I’m sure we all have loved ones who seem to be the most likely candidates for misfortune; but, how often is the player actually the one you least expect? And for me personally, I can’t think of too many things that derail me like being blindsided. So in the interest of self-preservation, I make sure to consider all potentials and not just the most reckless of the group. Now, instead of telling me how abnormal this is, how about telling me how much you appreciate my selfless efforts to keep everyone safe, huh?

Rehearsing disaster saves lives. Sometimes.

Rehearsing disaster saves lives. Sometimes.

Hey, I never said my assumptions were scientifically sound. I don’t even understand non-rhyming poetry, you think I’m going to understand the arc of a tragedy?

Come to think of it, I believe I’ve slighted myself in one particular area. I’ve always been really scared to pass out because I assumed I’d be terrible at it. I was sure I’d be the kind of fainter to go face-first into the asphalt, but then I thought, “Wait. I’m athletic. I’m not clumsy or spastic. I’m selling myself short.”

I now believe I’d nimbly pass out with the grace of a dancer—barely grazing each section of my body until I’m lying on my side with my face resting comfortably on my outstretched arm—dare I say—almost sexy even. After it dawned on me how good I’d be at fainting, I realized what a relief it was to have one less thing to worry about.

Reconciling long-held beliefs is hard work.

One of my favorite things to see is a bird riding on a cow.

lostlunch blog

He has no idea.

You know those white birds that post up on a steer’s back?
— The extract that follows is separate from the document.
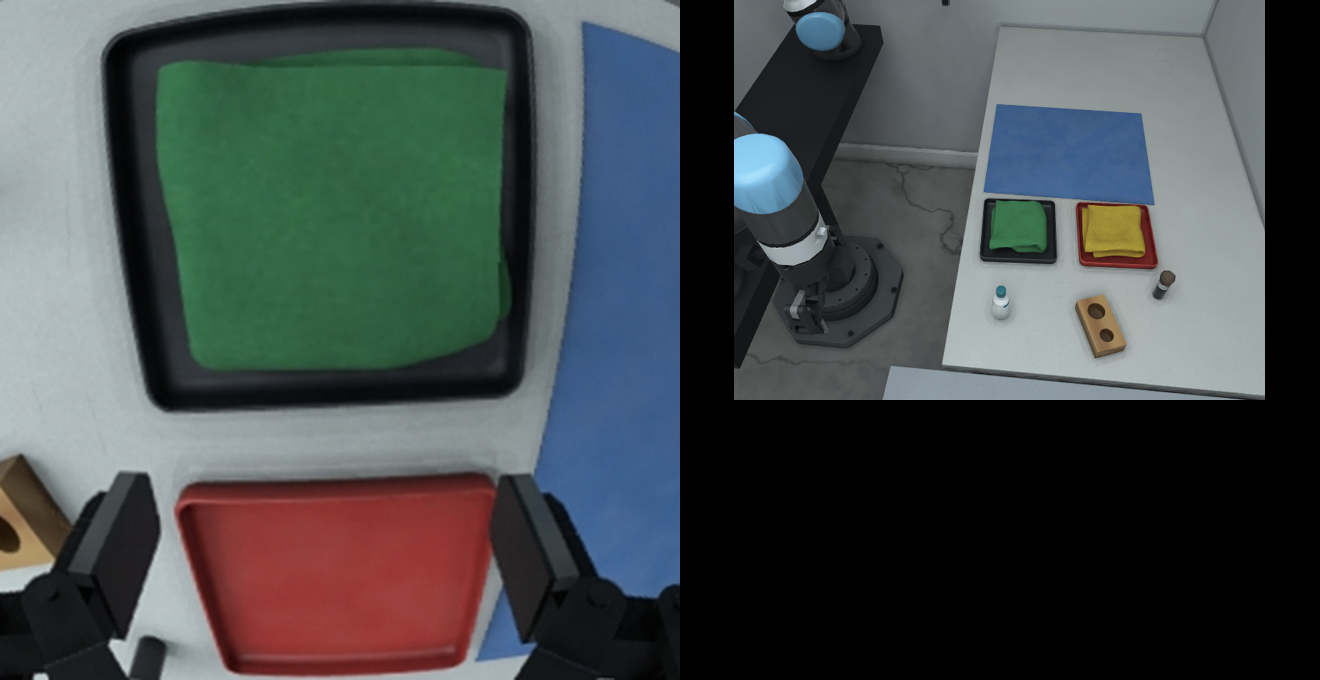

It brings me unmitigated joy when I happen upon this sight, not only because it’s funny, but because of the community of it all. Two seemingly disparate creatures coexisting without regard to one another’s political affiliation or athletic allegiance—it does a heart good.

But then one day it dawned on me that the likelihood of that simple-minded cow even knowing it has a passenger is next to nil. Even if he is a docile bovine, he’d probably not take too kindly to a freeloader who deceitfully positions himself in his blind spot. I had to face the facts—that wasn’t harmony they were living in—it was a den of deception.

It made me sad and cast a dark cloud over my day, so I rejected that notion and said, “Nah, that cow totally knows. They’re friends splitting rent!” It made me happy to write their story. If you tell me otherwise, I’ll out you for the lying liar you are.

All this new awareness has me re-thinking something else I’ve believed. We built a house on a beautiful golf course lot a couple of years ago. After a few months, it became very clear how I’d die.

Our house sits alongside the fairway of the course’s signature 13th hole. It’s absolutely gorgeous, but approximately 200 yards from the tee box, which means we get more than our fair share of golf balls gifted to us through the ever-popular slice.

Proof of the 900 times I've narrowly escaped death.

Proof of the 900 times I’ve narrowly escaped death.

I became convinced I’d die by a Titleist to the temple (otherwise known as T4). Honestly, it was comforting to finally know how I’d meet my Maker, so I could stop worrying about car accidents and e coli. But then the other day, while floating in the pool—wondering if Kim and Kanye have unintentionally roped themselves into directional names for all the kids—I had an epiphany. I bet a golf ball is actually just going to hit my shin.

Crap.

Why is this bad? Because I’ll endure the worst tibial pain known to humankind—but with zero fanfare. Deep bone bruises don’t kill. They also don’t get you sympathy or time off work—and I’ll still have to worry about the west nile virus. It’ll be such a non-heroic injury.

Someone at work will say, “Hey Beautiful, why you limpin’?” I’ll light up, “Oh, thanks for asking! Get this! I got tagged with a golf ball Saturday—on my shin!” They’ll say, “Oh. Did you know the Xerox color printer is down today?”

Enlightenment is overrated. Some long-held beliefs should be challenged—simply so we’re not all stuck in the dark ages—but others should be clung to, remaining unfettered ’til death do us part.